Covid hastens fintech adoptionTechnology | Keith Lewis 19 Oct 2020
Unique circumstances created by the Covid-19 pandemic have forced more people to get comfortable with financial technology, while leaving the industry wondering whether regulators will devise a reliable legal framework to support it.
Plaid, which offers products to power fintech apps, commissioned a survey by The Harris Poll that released findings on September 15 showing that a large majority of people relied more than ever on digital applications to manage their money after the coronavirus outbreak - and they're not going back.
Seventy-three percent agreed that managing money with fintech is the "new normal," according to the survey.
"What really stood out for us is that people are seeing this as lasting," said Plaid spokeswoman Natalie Giannangeli. "They've used fintech because of Covid-19, but they're going to continue to use it after. It's not going away."
That left traditional financial firms seeking ways to keep up, Giannangeli said. "As a company, we have seen many more financial institutions asking how they can expand their digital road map," she said.
The Harris Poll asked more than 2,000 randomly sampled Americans in July about their engagement with fintech since the pandemic began - broadly defining the term as use of any digital financial transaction that could include depositing a check on a mobile app or sending money through platforms such as PayPal or Venmo.
A large majority - 59 percent - said they relied more on fintech to manage their money, and 48 percent of previous nonusers warmed up to digital banking, lending and payments because of the coronavirus outbreak.
Some fintech experts say regulators now have to build a solid framework to foster that growth while protecting customers' data privacy and security.
Kate Goldman, who tracks fintech at the Milken Institute, a nonpartisan think tank, said the market needs clear rules, and regulators' hesitation to issue guidance on fintech could be hampering growth.
Regulators should adopt a pro-technology mindset and work closely with stakeholders to enact robust data privacy and security measures to ensure an acceptable level of safety and soundness in digital financial transactions, she said.
"Clear rules of the road help businesses remain compliant and help consumers feel confident and protected," she said.
It's an old problem that's coming to the forefront with the surge in fintech use.
Ten years after the enactment of the Dodd-Frank financial regulatory law, the Consumer Financial Protection Bureau is still trying to implement regulations under Section 1033, which established the right to access one's own financial data.
The rule-making is in progress, but much more guidance will be needed, according to fintech experts.
The bureau published a set of principles on consumer financial data in 2017 that outlined more specifics on privacy disclosures, customer consent, security and scope of access, but those guidelines weren't binding. The CFPB has said it will implement rules this year, but it hasn't yet unveiled a proposal, and didn't immediately respond to a request for comment.
John Pitts, head of policy at Plaid, said in an interview that he thinks it's time for regulators to develop a better legal foundation to support fintech. He also acknowledged that policymakers face difficulties in crafting rules for a quickly evolving industry.
"As a smart regulator, when you see a new market emerging, you need to time that market," he said. "Open finance is a new concept, and one in which multiple governments are working to figure out the correct policy regime to capture it."

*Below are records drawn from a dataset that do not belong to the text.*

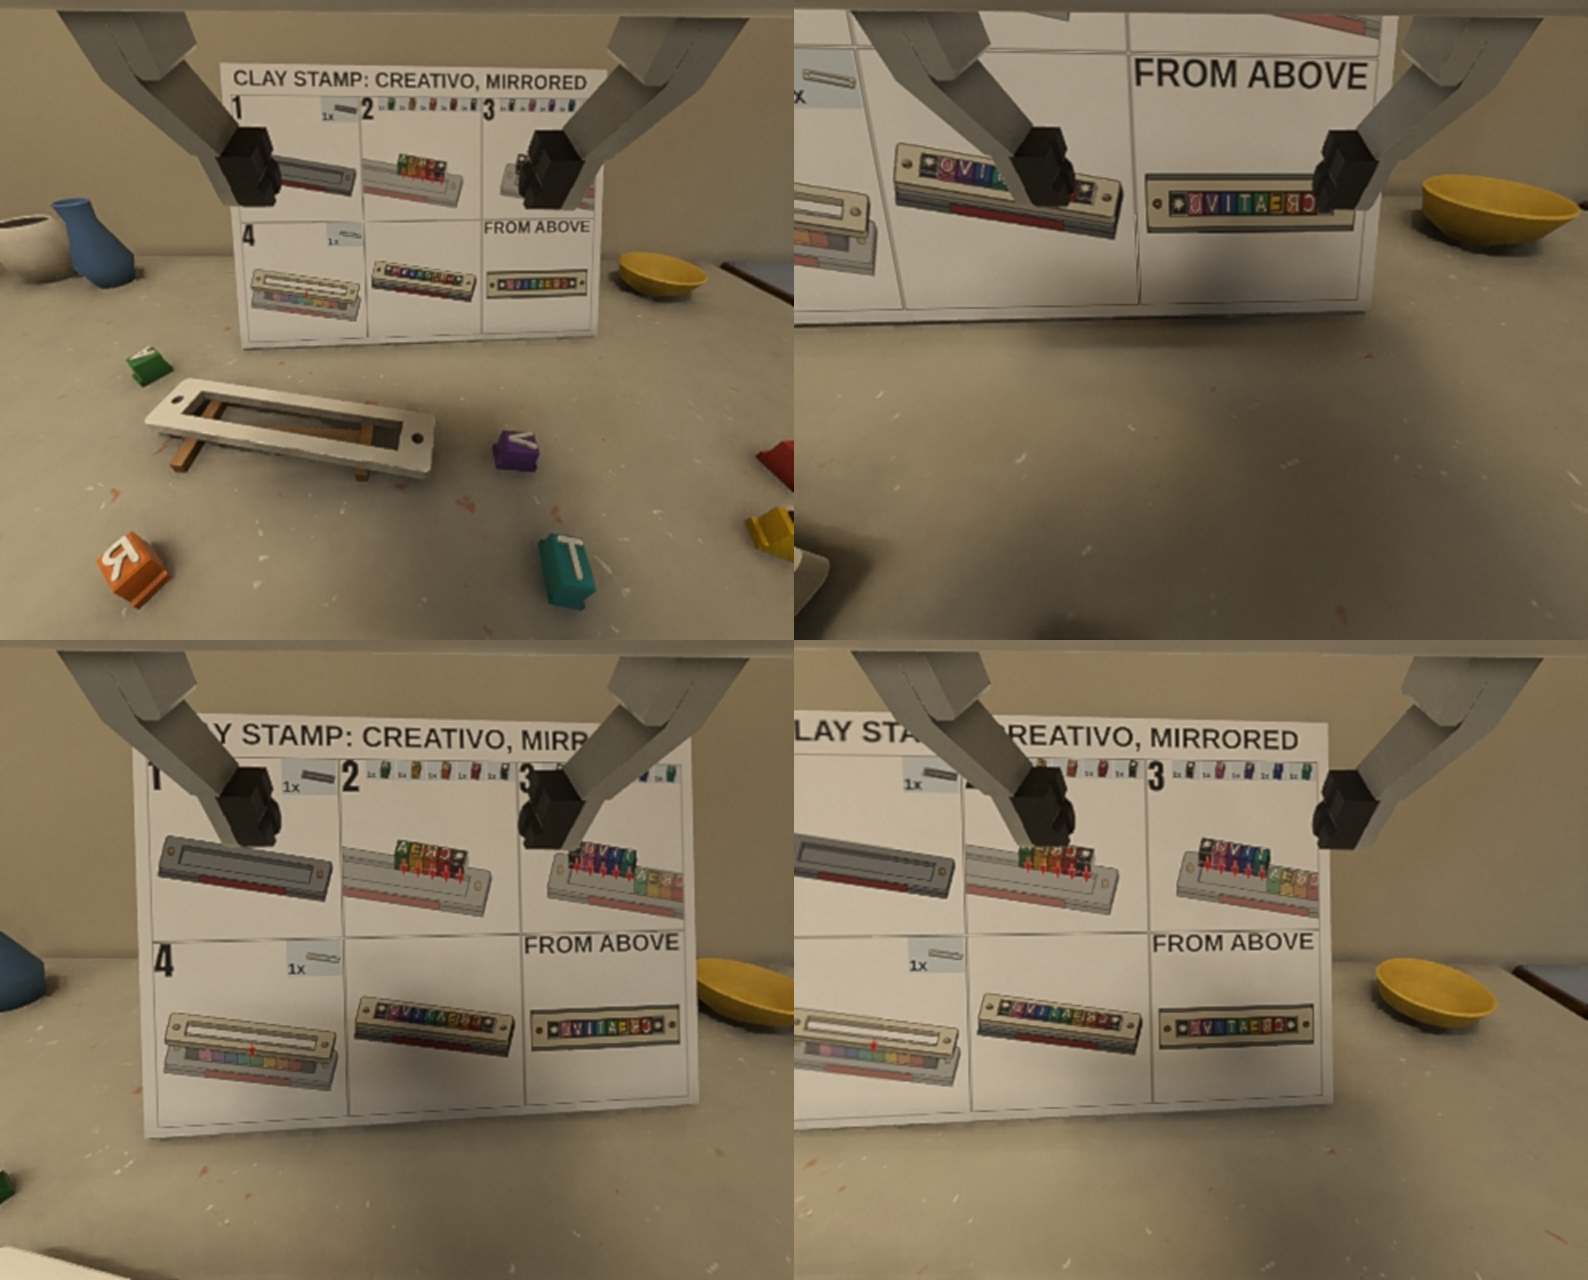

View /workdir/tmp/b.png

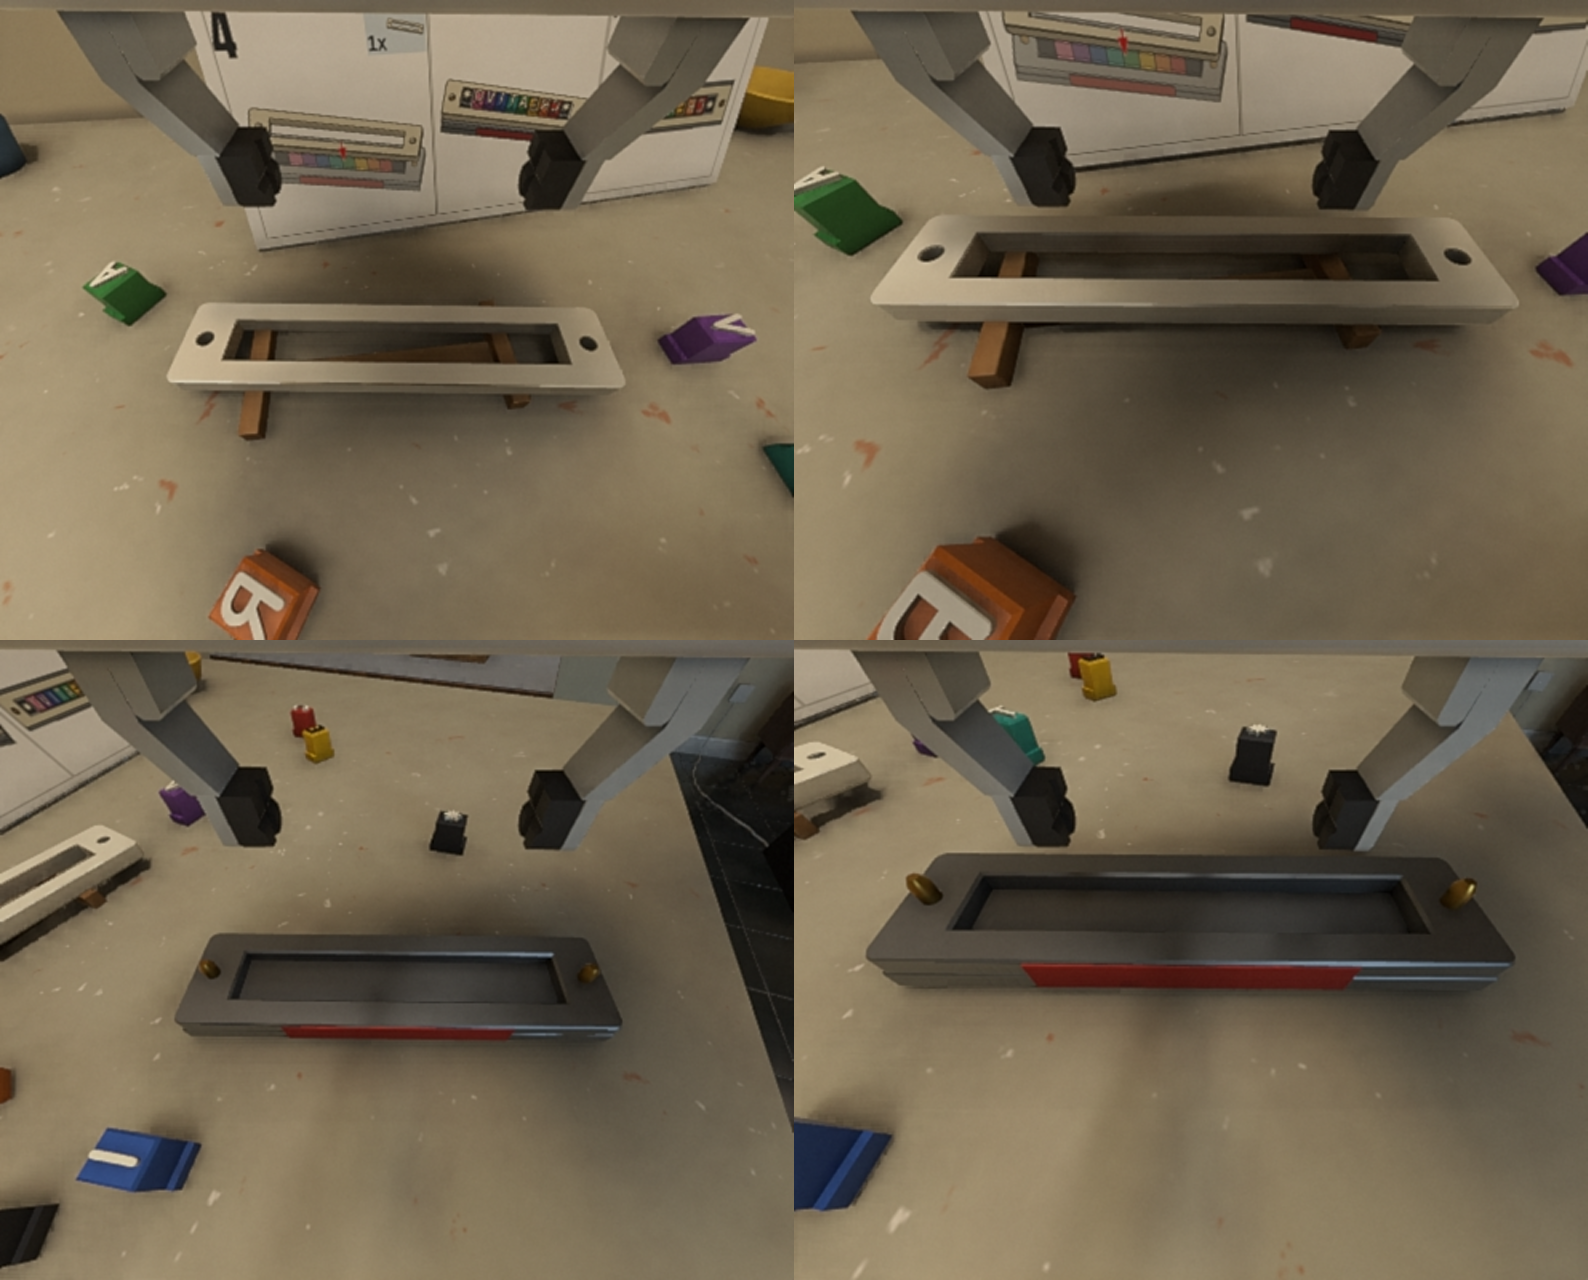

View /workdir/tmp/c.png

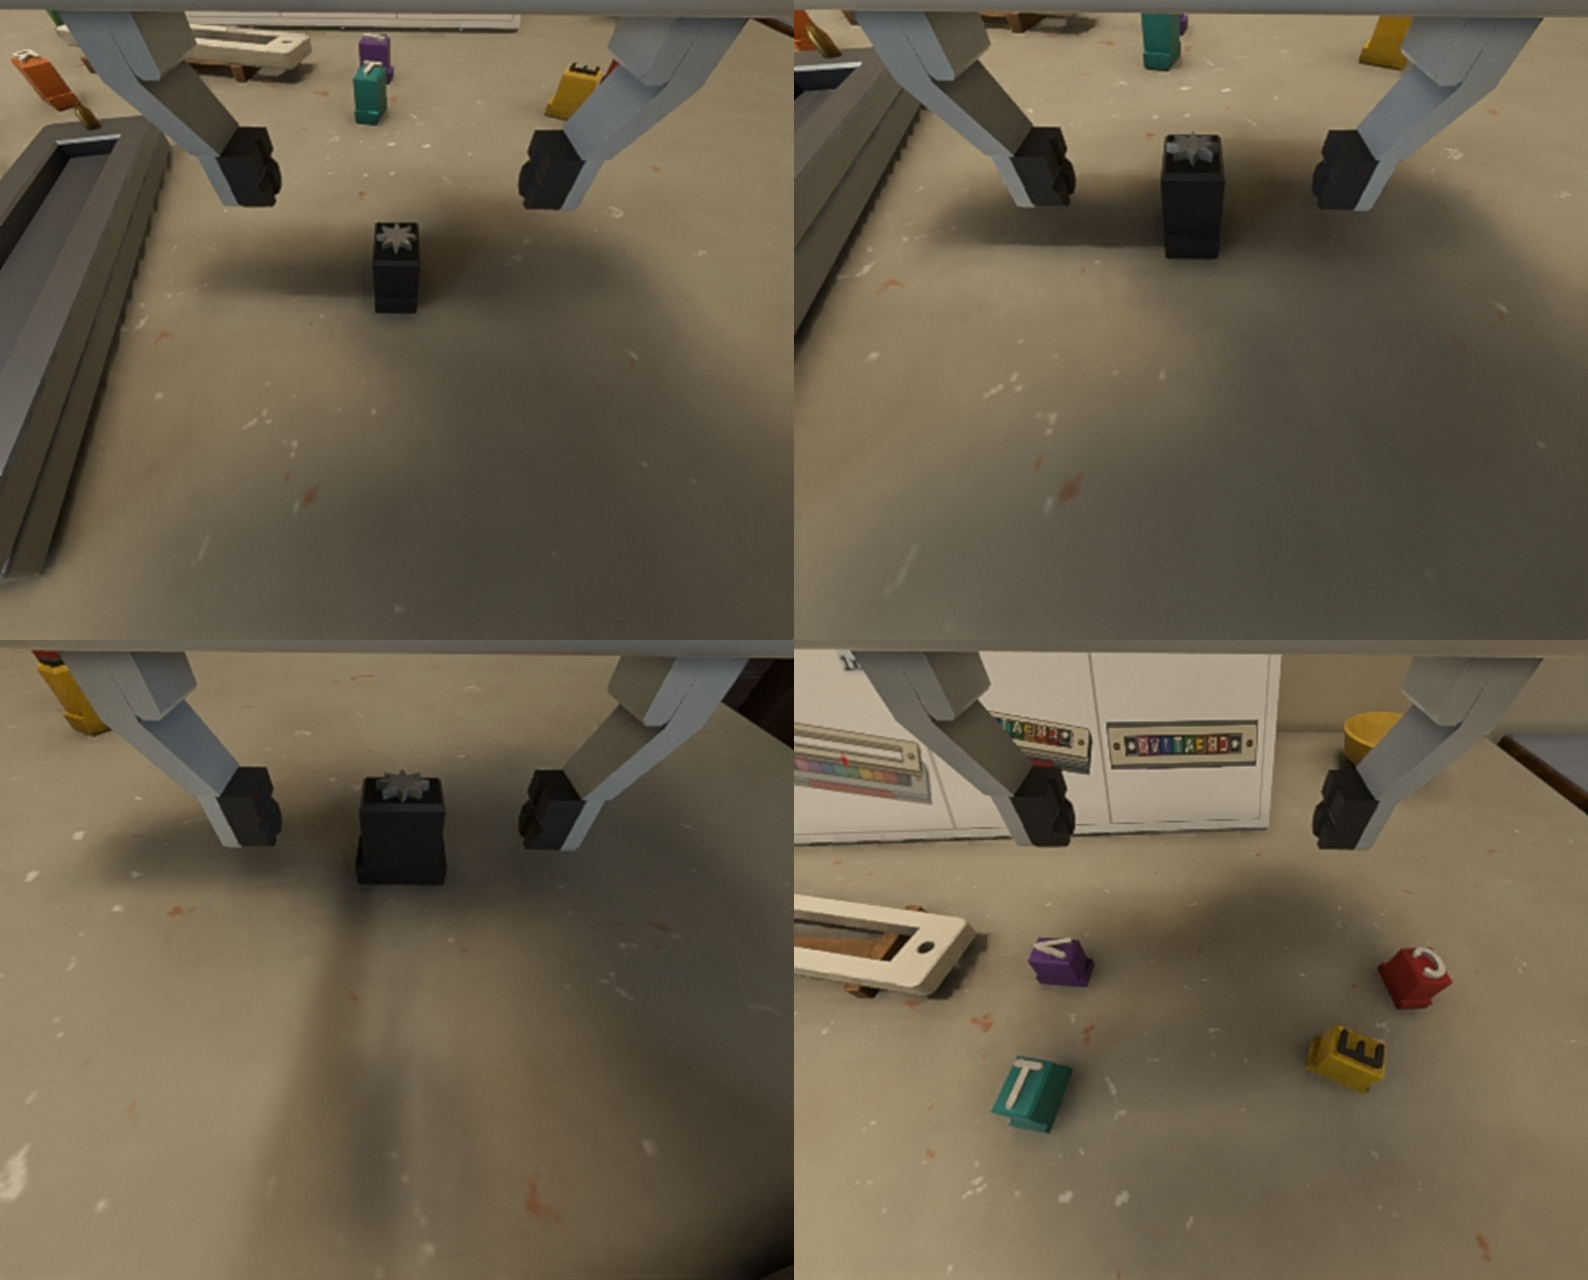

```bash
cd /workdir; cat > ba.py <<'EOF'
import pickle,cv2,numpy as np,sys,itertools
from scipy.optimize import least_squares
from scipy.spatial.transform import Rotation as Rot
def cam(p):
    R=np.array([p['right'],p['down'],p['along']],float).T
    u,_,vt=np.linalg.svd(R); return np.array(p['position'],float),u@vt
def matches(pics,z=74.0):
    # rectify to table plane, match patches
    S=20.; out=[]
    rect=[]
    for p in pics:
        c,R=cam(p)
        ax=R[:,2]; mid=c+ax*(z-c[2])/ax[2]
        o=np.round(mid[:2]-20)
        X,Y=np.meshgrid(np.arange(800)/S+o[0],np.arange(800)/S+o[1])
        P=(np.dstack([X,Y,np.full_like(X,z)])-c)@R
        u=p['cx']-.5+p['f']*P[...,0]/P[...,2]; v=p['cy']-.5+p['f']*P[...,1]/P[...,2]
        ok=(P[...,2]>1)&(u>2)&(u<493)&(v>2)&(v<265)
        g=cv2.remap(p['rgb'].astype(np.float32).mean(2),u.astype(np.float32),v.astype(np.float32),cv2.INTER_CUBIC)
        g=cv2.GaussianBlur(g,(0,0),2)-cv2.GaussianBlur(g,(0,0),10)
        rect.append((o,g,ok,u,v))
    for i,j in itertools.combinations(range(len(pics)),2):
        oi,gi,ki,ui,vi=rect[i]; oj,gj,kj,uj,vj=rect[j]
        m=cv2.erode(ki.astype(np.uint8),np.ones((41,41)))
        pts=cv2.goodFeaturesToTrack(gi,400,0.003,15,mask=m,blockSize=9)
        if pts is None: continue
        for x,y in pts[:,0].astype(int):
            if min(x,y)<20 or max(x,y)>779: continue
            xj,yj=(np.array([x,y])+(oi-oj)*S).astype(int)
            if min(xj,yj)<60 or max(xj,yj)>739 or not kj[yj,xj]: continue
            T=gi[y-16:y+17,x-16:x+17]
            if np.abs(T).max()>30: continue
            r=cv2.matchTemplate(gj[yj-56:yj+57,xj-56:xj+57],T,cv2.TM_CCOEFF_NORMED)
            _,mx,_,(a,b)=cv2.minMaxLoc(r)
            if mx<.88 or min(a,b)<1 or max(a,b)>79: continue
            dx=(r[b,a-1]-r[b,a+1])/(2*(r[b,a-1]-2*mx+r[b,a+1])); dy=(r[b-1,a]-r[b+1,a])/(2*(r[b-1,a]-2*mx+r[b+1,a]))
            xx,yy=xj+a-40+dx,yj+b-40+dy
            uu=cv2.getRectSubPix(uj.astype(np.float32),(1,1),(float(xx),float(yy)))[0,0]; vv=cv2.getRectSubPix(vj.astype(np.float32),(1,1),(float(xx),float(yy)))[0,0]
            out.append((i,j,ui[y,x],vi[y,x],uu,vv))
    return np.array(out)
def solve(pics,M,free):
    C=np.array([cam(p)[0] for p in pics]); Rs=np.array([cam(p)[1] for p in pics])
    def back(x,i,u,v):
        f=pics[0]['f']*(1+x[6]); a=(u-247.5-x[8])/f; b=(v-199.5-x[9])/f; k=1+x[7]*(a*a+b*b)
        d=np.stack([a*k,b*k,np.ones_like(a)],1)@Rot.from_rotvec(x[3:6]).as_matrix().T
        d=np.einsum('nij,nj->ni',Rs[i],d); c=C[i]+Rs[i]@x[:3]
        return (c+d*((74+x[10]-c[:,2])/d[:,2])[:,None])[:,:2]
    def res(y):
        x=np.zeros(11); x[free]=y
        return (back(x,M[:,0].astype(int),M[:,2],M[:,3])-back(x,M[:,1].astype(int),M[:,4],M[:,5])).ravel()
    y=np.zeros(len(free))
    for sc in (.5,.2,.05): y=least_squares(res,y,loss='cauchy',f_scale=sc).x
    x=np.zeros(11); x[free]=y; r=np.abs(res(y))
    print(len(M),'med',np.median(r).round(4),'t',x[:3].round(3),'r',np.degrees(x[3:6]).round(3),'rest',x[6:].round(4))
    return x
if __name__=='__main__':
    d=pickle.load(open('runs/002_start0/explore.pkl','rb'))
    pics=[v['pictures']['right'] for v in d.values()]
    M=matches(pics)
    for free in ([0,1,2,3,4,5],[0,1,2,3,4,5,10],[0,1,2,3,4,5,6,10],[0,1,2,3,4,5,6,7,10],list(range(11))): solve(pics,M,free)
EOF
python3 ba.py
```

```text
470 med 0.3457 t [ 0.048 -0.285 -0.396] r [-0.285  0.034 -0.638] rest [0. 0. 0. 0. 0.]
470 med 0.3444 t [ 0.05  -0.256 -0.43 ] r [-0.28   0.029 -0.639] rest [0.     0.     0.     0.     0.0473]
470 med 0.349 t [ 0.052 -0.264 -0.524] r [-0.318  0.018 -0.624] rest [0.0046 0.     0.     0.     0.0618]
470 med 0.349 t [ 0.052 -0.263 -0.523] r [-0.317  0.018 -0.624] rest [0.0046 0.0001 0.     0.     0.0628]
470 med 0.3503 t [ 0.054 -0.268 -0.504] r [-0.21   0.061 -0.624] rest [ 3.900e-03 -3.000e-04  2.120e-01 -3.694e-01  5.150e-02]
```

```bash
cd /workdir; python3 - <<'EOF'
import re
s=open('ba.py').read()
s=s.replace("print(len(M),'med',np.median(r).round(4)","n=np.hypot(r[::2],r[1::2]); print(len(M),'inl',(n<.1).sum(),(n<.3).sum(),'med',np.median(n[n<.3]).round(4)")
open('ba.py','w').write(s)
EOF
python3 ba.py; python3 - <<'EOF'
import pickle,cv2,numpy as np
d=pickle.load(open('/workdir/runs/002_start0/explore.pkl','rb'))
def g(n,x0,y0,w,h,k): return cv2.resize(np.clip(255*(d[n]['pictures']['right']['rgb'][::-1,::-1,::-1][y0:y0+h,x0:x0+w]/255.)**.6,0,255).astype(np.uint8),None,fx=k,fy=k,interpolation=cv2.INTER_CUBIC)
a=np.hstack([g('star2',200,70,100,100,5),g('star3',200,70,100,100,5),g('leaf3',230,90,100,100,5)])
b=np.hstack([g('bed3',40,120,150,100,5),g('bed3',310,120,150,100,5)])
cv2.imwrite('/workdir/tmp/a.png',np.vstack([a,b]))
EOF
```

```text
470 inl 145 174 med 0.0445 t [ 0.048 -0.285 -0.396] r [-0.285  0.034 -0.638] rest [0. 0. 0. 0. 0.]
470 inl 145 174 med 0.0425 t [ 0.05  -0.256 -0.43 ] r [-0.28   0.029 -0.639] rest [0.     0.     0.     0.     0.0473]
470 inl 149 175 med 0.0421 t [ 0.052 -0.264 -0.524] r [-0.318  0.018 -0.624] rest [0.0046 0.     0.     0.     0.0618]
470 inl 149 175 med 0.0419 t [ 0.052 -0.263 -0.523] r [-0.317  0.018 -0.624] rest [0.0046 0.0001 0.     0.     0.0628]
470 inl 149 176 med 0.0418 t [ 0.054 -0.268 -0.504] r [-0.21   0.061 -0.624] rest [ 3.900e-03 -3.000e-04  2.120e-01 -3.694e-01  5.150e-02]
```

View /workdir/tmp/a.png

Pitts said the most pressing issues are defining a strong consumer data right and setting the narrow circumstances in which a financial institution can override a consumer's right to share their data.
The CFPB published a request for information in 2016 that sought feedback on how it should design consumer data access and privacy regulations. In February, it hosted a symposium on the topic, including panel discussions with regulators, fintechs, consumer rights groups and banks.
Jackson Mueller, director of policy at Securrency, said this kind of close engagement with stakeholders is the key to regulators striking the right balance between adapting to change while still upholding their mission to protect financial markets. Securrency is a start-up that aims to automate regulatory compliance.
"Regulators are generally on board with innovation, but they have to try to balance that with their missions," Mueller said. "It's a difficult balancing act that's continuously evolving."
Recognizing the difficulty regulators face, Mueller said it is imperative for the industry to have consistent guidance it can rely on. He pointed to the breadth that the term "fintech" can encompass - digital lending, virtual payments and mobile banking - and noted that each category may require different policy solutions.
The Harris Poll survey defined fintech broadly, but its findings made clear that technological adoption surged because of the convenience of digital transactions when in-person contact is highly discouraged.
With more individuals and small businesses recognizing the benefits of fintech firsthand, Pitts said regulators are starting to accept that fintech is becoming central to the economic system.
Still, he cautioned regulators to employ an egalitarian approach."Even though this is the right time to provide some additional regulatory certainty, you want it to be rights-based, but not prescriptive, and technologically neutral."
Policymakers should identify the scope of consumers' rights as well as any exceptions that are needed to protect them from fraud, he said, but cautioned that those security concerns shouldn't interfere with consumer choice.
"The pandemic really showed people what fintech can do for their lives, not only for banking, but also for investments and other financial tools," said Goldman.
"I don't anticipate a reversal back to how things were before the pandemic."